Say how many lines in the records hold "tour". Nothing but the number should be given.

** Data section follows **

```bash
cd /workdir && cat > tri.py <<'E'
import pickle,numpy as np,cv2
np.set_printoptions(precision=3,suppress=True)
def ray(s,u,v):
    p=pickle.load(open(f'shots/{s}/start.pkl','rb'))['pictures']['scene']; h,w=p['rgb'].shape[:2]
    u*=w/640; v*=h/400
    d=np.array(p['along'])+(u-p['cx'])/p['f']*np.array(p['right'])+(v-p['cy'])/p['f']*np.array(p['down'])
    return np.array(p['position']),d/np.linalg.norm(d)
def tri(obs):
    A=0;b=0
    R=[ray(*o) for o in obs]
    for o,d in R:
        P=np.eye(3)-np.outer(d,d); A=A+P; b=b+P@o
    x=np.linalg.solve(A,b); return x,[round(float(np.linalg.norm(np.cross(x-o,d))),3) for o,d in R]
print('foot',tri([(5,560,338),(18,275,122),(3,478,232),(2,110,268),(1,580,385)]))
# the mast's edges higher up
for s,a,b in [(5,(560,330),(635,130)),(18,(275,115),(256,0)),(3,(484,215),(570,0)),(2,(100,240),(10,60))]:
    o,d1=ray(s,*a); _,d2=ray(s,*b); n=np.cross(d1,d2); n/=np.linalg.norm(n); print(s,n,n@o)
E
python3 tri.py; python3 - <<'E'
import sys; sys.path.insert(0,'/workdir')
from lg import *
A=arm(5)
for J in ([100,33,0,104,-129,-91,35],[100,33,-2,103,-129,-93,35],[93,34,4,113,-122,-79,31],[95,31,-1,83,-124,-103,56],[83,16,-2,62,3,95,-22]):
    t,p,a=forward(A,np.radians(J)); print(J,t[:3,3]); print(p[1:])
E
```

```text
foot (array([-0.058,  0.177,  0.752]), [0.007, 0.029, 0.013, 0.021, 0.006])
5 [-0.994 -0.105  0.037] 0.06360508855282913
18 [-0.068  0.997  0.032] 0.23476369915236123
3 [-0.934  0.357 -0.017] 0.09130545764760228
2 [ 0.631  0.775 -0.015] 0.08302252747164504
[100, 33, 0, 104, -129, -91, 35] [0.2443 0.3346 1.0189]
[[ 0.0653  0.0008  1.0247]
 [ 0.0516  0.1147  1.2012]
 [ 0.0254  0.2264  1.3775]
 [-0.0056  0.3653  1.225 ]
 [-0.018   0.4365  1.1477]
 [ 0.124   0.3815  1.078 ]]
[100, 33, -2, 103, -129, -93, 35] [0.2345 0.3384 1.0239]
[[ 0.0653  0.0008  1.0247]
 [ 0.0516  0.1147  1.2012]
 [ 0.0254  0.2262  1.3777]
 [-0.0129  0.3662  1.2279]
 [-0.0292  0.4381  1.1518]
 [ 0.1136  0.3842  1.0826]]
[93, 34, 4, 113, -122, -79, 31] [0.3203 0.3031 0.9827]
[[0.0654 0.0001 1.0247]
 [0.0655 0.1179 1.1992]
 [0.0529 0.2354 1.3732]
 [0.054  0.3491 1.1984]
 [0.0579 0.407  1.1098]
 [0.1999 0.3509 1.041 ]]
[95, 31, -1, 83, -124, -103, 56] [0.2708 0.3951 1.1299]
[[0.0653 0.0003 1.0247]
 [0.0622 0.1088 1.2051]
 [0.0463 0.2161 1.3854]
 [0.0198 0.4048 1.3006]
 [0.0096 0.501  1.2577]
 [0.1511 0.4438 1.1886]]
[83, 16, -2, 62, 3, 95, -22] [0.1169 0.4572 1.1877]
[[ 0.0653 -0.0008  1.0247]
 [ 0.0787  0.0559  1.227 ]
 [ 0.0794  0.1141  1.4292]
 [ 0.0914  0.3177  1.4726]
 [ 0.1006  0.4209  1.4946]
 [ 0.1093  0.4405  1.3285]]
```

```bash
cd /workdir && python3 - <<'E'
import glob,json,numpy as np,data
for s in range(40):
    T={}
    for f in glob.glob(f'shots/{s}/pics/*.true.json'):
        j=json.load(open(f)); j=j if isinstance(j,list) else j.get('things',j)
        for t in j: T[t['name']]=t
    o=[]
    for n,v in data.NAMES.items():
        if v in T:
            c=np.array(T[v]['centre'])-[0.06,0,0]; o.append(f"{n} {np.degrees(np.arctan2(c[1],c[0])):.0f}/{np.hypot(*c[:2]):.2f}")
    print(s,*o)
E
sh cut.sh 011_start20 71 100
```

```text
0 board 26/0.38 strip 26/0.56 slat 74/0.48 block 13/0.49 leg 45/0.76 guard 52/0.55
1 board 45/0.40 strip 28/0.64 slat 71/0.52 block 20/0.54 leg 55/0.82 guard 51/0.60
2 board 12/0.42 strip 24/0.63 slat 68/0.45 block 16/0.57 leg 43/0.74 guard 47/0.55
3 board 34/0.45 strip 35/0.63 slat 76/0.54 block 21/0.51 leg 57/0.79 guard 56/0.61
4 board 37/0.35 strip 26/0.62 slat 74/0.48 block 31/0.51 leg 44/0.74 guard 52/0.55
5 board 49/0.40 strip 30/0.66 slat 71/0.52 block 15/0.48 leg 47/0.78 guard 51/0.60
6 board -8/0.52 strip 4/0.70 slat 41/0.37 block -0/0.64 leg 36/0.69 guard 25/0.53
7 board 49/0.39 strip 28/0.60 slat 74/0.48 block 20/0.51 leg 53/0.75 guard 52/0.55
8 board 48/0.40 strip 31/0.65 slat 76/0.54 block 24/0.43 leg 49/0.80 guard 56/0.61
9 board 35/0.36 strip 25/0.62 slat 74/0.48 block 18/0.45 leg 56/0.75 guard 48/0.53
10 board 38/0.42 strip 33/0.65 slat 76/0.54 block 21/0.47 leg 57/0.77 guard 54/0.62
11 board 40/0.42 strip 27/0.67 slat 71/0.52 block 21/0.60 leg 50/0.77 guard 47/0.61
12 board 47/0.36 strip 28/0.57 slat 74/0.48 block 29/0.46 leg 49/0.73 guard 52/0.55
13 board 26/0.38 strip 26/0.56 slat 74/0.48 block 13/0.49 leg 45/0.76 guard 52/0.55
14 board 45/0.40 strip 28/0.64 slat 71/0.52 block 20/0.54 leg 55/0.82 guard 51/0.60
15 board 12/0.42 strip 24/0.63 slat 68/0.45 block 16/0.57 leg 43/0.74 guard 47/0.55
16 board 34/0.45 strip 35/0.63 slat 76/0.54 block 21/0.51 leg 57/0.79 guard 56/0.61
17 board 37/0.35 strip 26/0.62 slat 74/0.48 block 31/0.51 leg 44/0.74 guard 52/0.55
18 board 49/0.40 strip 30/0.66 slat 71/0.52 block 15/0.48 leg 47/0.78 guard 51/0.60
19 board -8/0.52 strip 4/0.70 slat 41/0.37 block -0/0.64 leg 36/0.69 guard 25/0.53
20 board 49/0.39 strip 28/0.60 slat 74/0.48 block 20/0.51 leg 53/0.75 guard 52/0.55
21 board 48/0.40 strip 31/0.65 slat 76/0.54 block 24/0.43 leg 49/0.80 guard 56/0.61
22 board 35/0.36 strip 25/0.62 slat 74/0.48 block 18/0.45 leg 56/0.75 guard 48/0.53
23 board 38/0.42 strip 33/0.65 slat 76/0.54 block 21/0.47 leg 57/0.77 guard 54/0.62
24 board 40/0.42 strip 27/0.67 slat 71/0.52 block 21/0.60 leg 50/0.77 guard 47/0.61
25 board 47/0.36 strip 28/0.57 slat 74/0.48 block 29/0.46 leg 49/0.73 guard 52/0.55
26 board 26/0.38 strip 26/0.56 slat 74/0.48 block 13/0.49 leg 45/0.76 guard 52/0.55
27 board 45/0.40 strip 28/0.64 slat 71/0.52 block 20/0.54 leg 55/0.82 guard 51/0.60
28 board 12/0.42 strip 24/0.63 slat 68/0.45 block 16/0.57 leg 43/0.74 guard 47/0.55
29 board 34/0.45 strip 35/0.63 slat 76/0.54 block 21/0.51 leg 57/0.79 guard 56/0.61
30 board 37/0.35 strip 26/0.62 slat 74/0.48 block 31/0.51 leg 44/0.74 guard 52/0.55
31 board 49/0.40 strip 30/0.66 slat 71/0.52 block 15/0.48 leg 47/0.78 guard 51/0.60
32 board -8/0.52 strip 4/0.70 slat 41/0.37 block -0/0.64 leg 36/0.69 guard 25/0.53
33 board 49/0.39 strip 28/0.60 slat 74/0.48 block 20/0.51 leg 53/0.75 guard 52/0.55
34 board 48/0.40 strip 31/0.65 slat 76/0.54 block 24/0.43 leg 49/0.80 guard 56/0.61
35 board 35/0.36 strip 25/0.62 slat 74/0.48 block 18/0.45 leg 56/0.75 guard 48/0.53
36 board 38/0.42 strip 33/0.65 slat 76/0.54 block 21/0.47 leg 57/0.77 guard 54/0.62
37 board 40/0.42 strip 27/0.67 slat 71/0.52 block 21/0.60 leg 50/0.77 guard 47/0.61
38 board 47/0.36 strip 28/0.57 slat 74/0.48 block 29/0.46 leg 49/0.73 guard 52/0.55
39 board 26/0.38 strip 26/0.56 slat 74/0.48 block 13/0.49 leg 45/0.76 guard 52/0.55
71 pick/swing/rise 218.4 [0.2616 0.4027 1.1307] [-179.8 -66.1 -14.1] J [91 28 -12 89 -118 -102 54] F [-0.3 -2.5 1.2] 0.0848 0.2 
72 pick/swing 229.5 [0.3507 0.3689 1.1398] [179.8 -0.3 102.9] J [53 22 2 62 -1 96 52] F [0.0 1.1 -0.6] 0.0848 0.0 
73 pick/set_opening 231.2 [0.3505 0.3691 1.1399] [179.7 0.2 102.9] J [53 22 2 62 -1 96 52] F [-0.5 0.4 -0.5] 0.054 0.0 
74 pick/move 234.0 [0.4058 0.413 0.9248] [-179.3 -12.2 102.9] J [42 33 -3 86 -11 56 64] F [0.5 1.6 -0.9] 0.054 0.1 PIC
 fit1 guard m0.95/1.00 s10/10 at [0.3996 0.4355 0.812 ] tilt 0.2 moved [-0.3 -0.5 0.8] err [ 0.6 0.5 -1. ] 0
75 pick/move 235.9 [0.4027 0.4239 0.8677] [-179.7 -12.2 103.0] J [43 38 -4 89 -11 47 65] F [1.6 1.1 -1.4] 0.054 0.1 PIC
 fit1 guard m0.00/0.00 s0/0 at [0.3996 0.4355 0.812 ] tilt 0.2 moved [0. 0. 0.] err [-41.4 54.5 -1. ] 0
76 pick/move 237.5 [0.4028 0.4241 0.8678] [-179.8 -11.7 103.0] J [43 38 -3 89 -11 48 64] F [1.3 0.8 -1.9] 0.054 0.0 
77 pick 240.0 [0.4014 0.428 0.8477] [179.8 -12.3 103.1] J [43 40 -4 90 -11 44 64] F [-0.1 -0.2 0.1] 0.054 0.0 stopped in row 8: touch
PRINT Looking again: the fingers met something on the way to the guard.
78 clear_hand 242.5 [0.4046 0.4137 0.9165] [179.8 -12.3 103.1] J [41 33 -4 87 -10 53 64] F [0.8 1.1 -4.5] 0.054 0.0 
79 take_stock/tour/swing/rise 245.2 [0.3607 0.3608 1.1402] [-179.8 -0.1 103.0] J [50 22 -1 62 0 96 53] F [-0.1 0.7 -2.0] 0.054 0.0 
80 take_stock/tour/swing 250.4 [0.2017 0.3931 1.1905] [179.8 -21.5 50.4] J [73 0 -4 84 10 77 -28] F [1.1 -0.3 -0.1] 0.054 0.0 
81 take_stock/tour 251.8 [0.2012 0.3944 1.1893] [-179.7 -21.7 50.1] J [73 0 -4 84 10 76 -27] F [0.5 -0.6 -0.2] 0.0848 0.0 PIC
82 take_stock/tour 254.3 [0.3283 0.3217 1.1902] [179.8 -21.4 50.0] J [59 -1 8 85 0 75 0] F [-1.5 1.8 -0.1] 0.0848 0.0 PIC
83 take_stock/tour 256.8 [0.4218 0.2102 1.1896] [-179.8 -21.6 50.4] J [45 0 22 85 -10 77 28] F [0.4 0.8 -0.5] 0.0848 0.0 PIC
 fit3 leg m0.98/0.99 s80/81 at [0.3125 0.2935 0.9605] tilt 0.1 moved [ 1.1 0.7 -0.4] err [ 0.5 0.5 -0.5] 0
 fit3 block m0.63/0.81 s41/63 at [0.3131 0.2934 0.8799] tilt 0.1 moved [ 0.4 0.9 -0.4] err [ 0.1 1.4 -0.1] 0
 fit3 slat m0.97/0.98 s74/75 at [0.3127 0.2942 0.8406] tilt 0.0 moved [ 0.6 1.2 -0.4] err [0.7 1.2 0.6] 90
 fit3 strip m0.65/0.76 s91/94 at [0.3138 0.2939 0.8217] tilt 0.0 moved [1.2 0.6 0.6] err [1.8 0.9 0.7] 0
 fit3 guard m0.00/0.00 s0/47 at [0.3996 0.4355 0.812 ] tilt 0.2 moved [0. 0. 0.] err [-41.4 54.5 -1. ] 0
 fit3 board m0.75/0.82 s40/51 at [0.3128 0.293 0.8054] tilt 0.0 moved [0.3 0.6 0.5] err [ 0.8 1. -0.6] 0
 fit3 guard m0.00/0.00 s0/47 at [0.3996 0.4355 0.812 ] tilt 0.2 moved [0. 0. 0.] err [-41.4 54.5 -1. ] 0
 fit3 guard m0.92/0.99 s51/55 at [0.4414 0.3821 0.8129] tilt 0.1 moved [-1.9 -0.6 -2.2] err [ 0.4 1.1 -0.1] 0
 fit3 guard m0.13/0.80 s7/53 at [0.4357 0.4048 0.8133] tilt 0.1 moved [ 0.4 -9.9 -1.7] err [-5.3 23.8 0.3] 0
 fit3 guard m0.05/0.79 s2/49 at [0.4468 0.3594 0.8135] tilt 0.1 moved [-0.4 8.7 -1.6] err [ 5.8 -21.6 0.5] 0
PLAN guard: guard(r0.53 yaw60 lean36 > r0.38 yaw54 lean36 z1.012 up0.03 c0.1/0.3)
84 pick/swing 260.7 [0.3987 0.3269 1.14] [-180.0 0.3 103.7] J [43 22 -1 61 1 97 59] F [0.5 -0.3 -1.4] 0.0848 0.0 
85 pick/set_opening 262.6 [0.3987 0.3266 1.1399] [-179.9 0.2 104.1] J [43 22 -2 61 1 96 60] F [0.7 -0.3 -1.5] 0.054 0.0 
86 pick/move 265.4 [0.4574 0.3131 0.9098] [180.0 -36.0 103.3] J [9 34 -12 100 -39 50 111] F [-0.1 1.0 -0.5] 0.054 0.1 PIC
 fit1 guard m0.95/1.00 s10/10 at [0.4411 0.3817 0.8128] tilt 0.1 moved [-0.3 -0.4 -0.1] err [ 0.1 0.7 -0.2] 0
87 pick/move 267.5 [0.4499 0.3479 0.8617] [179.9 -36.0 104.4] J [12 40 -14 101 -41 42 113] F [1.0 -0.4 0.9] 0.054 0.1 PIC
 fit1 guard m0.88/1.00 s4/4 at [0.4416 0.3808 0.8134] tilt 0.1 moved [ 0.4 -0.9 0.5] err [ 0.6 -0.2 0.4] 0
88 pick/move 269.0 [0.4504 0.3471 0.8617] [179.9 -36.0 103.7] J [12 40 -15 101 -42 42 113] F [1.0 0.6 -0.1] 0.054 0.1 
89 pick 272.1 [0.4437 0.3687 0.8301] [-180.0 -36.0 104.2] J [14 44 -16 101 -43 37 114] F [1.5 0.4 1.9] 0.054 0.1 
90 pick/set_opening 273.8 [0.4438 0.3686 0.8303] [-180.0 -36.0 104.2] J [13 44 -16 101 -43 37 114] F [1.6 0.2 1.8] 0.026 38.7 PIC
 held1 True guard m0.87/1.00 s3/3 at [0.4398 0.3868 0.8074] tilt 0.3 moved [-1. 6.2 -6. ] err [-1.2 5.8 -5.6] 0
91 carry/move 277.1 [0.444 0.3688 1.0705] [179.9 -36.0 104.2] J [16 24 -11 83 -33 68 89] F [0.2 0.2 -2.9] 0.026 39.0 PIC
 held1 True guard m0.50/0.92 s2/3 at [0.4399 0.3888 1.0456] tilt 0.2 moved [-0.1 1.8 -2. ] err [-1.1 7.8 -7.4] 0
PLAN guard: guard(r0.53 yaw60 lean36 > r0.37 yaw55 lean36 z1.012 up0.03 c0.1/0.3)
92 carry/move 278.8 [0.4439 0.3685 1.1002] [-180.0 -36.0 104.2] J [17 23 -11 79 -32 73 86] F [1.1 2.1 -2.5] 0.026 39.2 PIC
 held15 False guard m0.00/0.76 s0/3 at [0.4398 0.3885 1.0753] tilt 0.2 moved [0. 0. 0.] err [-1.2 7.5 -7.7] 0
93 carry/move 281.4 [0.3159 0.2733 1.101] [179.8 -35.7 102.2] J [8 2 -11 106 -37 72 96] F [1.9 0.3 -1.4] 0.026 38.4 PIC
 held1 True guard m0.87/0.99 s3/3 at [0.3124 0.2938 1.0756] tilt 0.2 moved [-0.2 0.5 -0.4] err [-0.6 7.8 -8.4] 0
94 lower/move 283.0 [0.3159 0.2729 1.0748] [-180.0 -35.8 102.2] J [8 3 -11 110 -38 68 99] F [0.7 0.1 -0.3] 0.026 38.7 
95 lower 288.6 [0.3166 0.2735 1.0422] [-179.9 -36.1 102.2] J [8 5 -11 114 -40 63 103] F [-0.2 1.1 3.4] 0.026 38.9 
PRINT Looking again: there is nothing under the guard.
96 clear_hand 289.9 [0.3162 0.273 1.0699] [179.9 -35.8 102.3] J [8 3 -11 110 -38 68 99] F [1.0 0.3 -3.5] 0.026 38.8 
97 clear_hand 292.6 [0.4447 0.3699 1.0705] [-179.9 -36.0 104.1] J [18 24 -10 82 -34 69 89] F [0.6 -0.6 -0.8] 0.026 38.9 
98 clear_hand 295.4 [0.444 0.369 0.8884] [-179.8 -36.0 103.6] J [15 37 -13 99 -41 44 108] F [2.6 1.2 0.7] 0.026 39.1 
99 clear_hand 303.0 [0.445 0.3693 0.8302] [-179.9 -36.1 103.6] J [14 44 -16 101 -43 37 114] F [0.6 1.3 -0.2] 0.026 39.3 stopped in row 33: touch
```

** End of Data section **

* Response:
5